The other case for me came in my sci-fi library. One of my favorite novellas, Cascade Point, where I discovered how much I love Timothy Zahn came as a double book, where the paperback flipped over to another author. In this case Greg Bear's Hardfought. I had the book for almost two decades. Every few years I would reread cascade point and enjoy it all over again, and then I'd give Bear's book another shot and my eyes would glaze over. It was too alien, too oddly formed. I couldn't digest it. Eventually I stopped trying until I mentioned it to a friend. He surprised me by suggesting I keep trying. Then last year something happened and I was able to enter the story through its difficult to open airlock and all of a sudden I got it. It wasn't the best story I ever read but it was good meat for the mind, about wars of innumerable ages fought far from any soils by persons who were engineered to live in space in many iterations of themselves and seemingly repeat their fates without end to the iterations, sent into battles that were their reason for existence which took their whole lives or generations longer to even arrive on the scene of fought against beings that didn't have any easily comparable physiology to their enemies, and who could not conceive of communicating.

Once I finally accessed the story and digested it, I realized that I was able to part with the copy. I had other copies containing Cascade Point, but all these years I had been holding on to that one because when the student was ready, the book would be there.
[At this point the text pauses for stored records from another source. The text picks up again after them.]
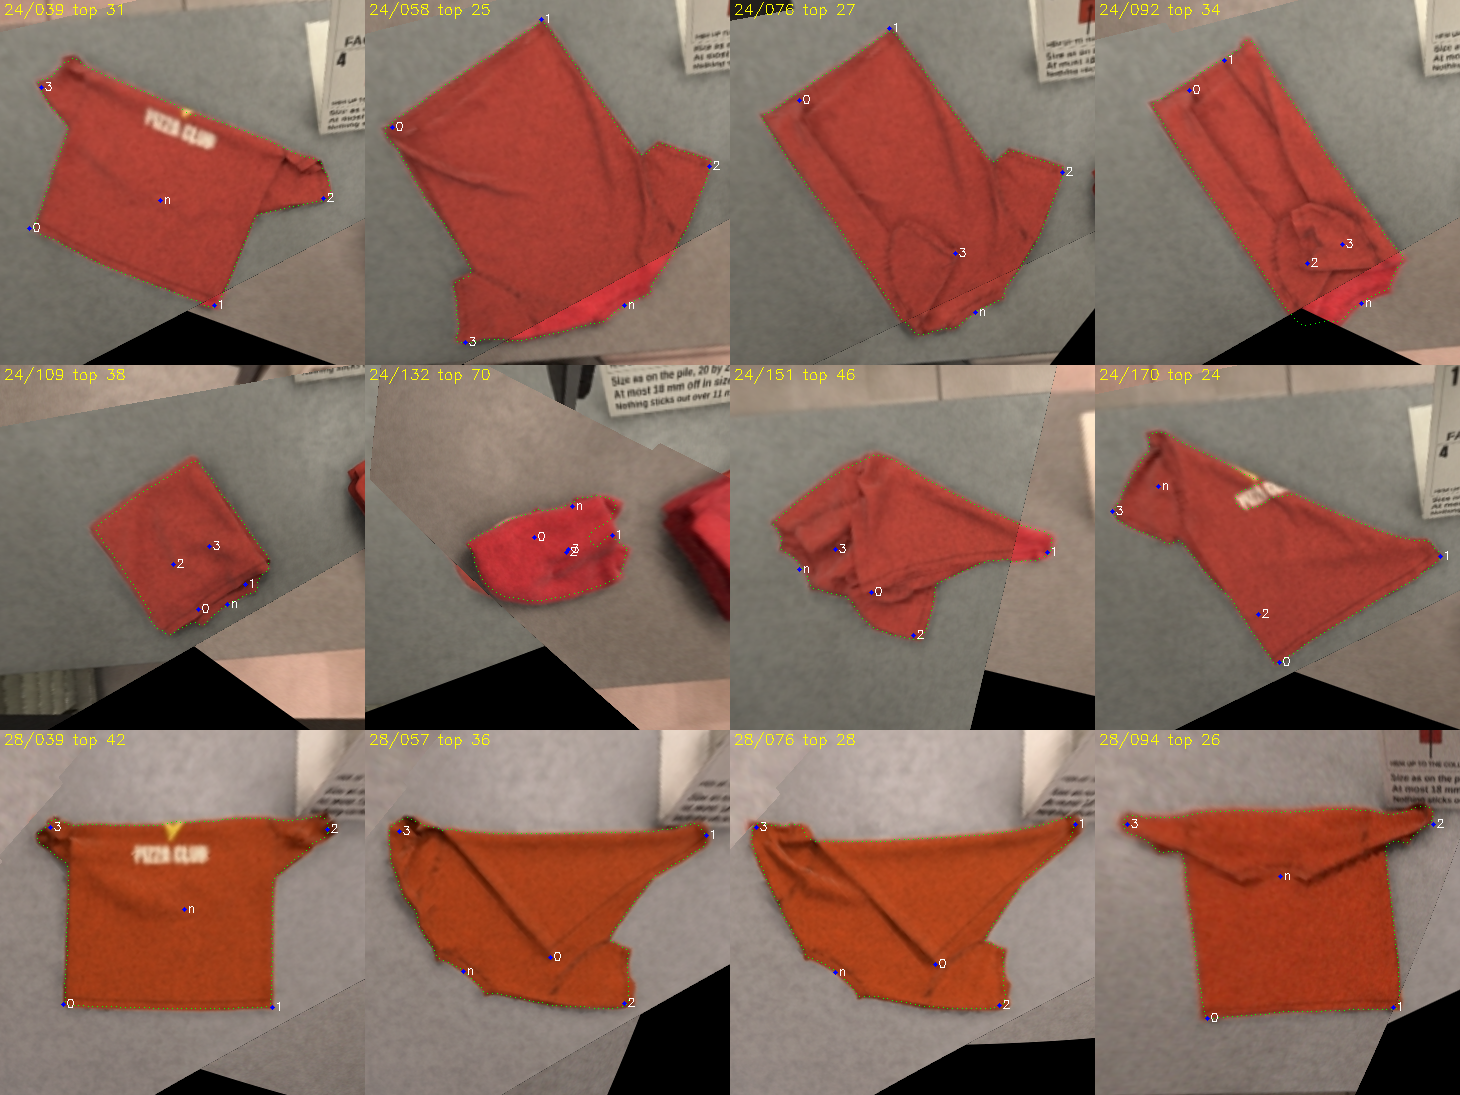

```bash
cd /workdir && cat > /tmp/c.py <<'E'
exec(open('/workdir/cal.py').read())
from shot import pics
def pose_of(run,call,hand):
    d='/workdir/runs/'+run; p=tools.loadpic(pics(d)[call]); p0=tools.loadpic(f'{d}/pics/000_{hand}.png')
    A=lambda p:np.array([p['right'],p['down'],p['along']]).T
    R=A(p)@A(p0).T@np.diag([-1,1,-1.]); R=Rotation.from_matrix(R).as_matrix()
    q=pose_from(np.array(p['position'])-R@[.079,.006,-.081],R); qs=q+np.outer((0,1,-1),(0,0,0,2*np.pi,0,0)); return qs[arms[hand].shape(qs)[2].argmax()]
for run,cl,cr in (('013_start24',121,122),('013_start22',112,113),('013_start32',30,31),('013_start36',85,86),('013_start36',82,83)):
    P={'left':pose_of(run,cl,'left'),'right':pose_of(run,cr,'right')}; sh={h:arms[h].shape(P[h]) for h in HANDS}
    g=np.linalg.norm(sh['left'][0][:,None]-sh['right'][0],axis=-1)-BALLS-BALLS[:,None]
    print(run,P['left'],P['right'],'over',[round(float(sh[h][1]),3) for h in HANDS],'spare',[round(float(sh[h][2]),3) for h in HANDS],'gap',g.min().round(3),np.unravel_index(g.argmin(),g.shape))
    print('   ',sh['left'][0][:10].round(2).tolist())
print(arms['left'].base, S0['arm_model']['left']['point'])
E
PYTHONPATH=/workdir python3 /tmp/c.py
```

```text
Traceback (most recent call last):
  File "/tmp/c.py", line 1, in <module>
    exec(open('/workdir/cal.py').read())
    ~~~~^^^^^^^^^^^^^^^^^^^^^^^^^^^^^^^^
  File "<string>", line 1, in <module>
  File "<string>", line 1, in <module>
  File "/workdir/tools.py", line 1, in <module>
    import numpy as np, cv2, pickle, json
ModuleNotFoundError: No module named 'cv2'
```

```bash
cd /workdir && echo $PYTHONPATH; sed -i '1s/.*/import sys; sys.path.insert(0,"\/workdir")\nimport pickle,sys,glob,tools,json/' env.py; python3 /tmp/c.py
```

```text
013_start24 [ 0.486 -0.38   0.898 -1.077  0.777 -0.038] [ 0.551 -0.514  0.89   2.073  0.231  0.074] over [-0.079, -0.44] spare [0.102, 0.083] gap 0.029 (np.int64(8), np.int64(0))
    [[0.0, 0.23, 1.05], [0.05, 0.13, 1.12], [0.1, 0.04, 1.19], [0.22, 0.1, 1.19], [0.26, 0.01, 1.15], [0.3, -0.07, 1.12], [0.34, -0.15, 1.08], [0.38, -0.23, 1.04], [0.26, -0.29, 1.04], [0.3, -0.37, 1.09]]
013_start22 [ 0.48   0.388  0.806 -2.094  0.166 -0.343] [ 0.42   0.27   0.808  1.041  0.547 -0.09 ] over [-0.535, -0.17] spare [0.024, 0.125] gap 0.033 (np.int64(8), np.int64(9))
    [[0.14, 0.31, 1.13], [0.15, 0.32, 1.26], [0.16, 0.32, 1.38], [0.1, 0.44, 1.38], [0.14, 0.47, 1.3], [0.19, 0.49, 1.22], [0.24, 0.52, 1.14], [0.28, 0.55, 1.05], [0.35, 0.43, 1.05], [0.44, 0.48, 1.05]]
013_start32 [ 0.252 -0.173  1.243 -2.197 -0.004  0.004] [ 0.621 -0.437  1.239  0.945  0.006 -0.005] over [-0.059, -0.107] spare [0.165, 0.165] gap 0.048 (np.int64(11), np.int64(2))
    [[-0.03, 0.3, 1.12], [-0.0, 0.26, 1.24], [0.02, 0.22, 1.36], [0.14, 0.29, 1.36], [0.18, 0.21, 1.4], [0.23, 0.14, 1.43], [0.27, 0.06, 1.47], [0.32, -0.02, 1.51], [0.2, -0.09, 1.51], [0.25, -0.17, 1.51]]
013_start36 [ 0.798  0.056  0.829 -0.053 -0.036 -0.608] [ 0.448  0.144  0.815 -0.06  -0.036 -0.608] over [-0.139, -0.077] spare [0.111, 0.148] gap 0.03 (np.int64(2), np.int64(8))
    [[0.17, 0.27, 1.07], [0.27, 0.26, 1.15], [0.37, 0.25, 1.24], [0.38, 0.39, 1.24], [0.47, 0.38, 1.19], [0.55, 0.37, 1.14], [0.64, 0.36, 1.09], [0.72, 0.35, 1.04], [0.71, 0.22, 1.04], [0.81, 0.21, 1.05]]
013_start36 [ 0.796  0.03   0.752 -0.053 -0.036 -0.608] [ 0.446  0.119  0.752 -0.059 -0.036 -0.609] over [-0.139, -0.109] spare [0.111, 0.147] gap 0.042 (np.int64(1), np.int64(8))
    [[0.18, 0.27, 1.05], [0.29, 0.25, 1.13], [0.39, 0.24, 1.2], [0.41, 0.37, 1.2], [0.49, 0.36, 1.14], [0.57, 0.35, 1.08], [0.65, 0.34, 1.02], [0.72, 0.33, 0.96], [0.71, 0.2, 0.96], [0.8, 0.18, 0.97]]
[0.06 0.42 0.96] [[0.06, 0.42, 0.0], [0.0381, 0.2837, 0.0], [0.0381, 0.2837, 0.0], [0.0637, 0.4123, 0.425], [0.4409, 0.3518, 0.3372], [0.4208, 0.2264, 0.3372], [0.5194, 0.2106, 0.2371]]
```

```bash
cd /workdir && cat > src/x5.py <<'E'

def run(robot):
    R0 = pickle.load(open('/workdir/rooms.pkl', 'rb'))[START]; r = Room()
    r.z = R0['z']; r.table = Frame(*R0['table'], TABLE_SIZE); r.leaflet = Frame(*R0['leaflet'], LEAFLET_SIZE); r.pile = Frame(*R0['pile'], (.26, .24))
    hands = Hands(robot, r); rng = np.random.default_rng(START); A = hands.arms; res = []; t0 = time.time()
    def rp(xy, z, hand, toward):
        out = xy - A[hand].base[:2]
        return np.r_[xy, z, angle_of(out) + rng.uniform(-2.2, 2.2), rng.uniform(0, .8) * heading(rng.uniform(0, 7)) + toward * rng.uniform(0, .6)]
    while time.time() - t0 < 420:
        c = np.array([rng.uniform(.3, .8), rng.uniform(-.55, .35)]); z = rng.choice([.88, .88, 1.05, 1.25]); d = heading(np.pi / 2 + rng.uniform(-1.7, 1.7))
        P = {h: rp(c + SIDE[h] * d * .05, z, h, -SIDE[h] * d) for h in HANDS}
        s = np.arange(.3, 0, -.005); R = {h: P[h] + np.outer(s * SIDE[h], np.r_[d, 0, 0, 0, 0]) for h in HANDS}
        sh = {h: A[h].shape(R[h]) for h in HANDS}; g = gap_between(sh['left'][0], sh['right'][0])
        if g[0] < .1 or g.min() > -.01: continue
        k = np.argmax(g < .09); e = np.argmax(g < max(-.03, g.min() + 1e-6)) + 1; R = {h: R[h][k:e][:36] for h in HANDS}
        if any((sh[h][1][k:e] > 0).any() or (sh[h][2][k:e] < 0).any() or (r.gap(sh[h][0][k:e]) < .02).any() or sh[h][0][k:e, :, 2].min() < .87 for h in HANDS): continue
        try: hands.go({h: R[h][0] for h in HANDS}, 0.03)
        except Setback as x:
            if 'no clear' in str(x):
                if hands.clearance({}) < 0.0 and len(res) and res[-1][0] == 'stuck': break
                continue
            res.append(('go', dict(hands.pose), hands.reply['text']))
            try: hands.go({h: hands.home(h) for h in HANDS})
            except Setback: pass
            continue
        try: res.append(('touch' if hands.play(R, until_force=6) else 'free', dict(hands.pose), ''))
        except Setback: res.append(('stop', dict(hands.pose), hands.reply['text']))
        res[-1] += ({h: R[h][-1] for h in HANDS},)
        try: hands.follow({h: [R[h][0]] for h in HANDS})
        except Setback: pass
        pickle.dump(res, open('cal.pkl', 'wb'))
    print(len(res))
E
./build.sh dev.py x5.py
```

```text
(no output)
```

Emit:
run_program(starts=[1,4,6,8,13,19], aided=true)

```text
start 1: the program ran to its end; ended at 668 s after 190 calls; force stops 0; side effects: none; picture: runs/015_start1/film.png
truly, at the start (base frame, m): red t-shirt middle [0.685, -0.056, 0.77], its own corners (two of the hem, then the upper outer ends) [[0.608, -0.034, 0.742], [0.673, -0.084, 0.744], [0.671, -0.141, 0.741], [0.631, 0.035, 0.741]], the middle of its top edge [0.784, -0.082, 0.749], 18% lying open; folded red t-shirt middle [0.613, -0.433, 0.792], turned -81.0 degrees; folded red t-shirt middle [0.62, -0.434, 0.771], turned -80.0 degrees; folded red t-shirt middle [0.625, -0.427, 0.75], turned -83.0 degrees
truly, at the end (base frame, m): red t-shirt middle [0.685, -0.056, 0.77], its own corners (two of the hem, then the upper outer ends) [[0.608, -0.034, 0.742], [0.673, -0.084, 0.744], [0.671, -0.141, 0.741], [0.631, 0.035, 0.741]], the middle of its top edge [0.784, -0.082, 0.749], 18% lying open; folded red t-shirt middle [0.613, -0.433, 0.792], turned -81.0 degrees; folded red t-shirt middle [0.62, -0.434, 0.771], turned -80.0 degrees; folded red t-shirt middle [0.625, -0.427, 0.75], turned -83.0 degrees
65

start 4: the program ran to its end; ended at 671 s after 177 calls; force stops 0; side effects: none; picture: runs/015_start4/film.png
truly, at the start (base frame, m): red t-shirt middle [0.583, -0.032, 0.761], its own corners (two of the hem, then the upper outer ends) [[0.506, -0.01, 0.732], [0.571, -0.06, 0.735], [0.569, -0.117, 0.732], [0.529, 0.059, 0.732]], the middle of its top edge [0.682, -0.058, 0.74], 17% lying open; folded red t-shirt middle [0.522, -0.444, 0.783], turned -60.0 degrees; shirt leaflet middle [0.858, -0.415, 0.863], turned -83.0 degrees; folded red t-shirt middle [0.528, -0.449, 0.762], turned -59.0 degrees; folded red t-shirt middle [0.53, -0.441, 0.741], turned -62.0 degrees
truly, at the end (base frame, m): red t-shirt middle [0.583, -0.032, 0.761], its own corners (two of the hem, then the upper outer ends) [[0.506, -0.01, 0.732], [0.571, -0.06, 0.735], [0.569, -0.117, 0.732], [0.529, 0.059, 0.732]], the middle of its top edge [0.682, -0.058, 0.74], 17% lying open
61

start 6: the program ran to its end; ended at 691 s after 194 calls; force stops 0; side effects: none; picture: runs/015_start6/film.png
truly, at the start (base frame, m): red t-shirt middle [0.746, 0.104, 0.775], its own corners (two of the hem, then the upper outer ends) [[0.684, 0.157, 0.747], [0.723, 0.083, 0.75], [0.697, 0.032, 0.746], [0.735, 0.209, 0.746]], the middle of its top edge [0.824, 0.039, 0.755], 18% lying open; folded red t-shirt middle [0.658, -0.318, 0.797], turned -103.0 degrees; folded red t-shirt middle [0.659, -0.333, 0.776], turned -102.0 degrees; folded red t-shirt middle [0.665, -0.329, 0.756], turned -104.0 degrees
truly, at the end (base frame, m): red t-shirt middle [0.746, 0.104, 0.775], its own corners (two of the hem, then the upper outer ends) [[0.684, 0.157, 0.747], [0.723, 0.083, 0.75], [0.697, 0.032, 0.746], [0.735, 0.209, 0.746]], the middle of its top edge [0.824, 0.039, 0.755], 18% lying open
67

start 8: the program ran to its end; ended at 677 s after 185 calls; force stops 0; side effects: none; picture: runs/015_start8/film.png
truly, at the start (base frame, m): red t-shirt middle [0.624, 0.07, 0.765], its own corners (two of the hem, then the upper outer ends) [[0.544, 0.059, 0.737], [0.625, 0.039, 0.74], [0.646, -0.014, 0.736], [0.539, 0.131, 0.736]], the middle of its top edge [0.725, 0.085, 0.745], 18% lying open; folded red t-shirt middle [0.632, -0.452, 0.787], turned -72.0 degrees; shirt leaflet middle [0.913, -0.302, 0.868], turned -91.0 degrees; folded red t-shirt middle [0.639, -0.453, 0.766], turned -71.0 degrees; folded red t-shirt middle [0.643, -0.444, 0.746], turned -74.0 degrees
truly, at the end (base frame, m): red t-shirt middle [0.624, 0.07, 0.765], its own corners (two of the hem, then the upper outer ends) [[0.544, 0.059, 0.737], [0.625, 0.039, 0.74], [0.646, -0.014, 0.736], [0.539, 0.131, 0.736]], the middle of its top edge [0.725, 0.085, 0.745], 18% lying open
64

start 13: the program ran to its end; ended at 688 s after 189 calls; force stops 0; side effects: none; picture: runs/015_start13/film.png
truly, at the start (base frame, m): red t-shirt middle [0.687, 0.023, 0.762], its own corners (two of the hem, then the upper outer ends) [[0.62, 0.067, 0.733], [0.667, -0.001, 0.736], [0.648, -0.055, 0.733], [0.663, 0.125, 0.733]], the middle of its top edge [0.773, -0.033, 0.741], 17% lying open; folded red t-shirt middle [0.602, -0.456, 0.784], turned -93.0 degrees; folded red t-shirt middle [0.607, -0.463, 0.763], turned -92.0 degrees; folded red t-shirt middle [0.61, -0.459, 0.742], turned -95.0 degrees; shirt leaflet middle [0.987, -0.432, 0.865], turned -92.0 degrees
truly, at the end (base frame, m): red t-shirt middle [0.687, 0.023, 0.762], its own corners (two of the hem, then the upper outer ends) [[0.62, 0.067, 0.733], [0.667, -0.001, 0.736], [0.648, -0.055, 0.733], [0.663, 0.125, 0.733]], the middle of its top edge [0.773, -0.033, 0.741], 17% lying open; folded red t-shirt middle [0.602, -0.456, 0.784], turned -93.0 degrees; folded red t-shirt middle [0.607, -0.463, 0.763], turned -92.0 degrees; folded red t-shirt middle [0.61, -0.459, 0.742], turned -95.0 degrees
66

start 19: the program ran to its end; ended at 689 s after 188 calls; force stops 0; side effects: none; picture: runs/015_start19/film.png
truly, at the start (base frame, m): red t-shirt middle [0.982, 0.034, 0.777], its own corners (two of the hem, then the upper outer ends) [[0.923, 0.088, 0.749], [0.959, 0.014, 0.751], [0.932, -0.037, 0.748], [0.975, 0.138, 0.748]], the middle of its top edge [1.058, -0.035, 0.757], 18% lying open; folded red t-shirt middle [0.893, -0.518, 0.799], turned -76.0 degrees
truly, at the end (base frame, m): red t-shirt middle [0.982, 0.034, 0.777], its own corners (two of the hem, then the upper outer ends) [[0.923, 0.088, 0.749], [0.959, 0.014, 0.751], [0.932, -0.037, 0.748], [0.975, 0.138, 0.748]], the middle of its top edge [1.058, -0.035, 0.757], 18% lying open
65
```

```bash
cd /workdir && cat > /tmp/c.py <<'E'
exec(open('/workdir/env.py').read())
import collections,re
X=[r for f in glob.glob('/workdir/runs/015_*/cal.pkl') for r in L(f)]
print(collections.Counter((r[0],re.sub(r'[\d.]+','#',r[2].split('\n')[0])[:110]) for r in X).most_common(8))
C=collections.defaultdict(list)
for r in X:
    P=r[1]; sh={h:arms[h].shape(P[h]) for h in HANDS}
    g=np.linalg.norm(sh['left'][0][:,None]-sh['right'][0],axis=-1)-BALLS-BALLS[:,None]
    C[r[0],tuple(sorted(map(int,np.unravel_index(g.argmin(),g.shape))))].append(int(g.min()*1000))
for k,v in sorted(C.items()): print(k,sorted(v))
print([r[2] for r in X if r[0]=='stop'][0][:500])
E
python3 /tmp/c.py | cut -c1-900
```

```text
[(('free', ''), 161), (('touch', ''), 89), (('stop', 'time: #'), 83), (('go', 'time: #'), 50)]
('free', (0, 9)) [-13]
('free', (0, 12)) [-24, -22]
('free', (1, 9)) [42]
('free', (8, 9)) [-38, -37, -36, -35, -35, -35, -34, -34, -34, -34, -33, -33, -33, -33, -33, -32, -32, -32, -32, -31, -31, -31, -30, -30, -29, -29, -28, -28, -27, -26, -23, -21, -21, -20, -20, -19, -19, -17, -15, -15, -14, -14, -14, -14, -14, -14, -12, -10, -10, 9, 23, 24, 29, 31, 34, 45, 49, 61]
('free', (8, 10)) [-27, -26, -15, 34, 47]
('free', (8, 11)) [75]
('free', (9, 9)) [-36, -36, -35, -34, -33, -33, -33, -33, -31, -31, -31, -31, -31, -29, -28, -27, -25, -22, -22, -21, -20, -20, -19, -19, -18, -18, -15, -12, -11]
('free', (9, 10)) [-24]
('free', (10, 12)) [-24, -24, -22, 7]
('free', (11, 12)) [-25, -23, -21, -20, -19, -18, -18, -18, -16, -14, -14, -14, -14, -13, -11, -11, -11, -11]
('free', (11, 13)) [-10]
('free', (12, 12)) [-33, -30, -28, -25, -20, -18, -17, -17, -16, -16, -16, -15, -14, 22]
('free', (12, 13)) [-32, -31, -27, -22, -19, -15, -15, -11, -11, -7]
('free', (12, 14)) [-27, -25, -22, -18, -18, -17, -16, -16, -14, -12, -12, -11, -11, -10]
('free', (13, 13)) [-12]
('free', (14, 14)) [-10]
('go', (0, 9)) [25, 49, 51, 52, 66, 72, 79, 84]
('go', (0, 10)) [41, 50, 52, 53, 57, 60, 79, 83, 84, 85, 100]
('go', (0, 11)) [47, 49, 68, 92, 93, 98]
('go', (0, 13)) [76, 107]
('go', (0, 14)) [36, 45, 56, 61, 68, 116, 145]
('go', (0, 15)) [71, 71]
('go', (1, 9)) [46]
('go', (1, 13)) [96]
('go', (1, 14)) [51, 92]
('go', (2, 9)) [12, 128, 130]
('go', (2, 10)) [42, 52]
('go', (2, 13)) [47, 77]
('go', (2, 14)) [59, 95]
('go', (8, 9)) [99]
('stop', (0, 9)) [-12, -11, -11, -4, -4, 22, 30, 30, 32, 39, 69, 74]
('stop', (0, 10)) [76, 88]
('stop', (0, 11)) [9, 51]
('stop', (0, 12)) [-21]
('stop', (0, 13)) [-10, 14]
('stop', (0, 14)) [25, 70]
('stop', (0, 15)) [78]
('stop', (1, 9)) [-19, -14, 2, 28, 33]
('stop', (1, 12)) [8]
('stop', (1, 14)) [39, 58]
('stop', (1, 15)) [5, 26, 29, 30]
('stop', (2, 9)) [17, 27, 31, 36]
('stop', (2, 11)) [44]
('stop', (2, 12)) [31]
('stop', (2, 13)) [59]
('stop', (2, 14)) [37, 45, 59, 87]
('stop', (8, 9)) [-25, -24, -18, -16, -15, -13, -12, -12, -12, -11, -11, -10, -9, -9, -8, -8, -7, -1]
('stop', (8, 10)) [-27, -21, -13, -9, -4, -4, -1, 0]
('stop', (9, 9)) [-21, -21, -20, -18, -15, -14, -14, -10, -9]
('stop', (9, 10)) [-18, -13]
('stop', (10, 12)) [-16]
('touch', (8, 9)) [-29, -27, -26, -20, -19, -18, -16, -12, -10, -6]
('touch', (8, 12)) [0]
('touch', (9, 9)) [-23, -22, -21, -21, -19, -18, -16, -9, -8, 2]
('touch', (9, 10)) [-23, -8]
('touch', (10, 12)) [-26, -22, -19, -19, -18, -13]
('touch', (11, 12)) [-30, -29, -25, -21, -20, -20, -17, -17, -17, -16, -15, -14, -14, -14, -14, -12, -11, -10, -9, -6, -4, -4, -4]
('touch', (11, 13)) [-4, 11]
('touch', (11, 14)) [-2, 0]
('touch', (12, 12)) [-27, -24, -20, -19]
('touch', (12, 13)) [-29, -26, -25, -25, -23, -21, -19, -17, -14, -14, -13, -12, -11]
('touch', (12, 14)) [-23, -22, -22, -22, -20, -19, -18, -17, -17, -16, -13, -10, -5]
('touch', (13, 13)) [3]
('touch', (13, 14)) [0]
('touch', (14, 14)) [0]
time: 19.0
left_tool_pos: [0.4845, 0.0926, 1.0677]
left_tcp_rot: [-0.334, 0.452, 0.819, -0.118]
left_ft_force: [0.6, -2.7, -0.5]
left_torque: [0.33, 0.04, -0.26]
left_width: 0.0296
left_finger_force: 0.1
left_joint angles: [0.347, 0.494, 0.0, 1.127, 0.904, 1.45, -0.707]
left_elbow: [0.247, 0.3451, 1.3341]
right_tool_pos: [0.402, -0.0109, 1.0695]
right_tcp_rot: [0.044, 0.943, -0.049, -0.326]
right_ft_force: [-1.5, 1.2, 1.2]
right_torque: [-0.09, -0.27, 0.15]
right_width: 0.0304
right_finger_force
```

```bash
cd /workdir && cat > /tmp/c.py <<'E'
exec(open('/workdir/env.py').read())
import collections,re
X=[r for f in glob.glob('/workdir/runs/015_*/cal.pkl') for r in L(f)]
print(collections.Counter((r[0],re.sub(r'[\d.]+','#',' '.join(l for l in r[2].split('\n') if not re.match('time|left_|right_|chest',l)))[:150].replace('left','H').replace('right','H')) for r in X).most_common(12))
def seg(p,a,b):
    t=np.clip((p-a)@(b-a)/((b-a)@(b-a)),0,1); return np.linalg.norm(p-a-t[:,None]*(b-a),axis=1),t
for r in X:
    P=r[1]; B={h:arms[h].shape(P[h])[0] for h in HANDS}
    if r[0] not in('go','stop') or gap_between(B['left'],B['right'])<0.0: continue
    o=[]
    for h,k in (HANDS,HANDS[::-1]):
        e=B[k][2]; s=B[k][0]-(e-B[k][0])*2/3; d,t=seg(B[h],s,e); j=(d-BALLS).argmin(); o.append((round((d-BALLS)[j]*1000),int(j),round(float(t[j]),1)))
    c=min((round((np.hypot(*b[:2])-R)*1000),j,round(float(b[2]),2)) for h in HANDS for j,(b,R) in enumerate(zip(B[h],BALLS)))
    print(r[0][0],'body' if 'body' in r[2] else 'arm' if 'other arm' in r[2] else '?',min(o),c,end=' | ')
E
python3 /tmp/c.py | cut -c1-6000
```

Few people I know are holding on to a sci-fi novella they find difficult to read though, and that's another bit of advice that Well Read Life metes out from the beginning. Your to-read list is yours alone. Don't let other tastes or heavy handed best books lists persuade you away from what you want to gnaw on in literature and non-fiction. Don't even be hemmed in by your own lists- let them change and grow and lose lines. Create multiple topics or styles to read from, read narrowly and broadly, read at your own pace, give audio books a chance, but the best advice of all, read purposefully, not just waiting for it to happen.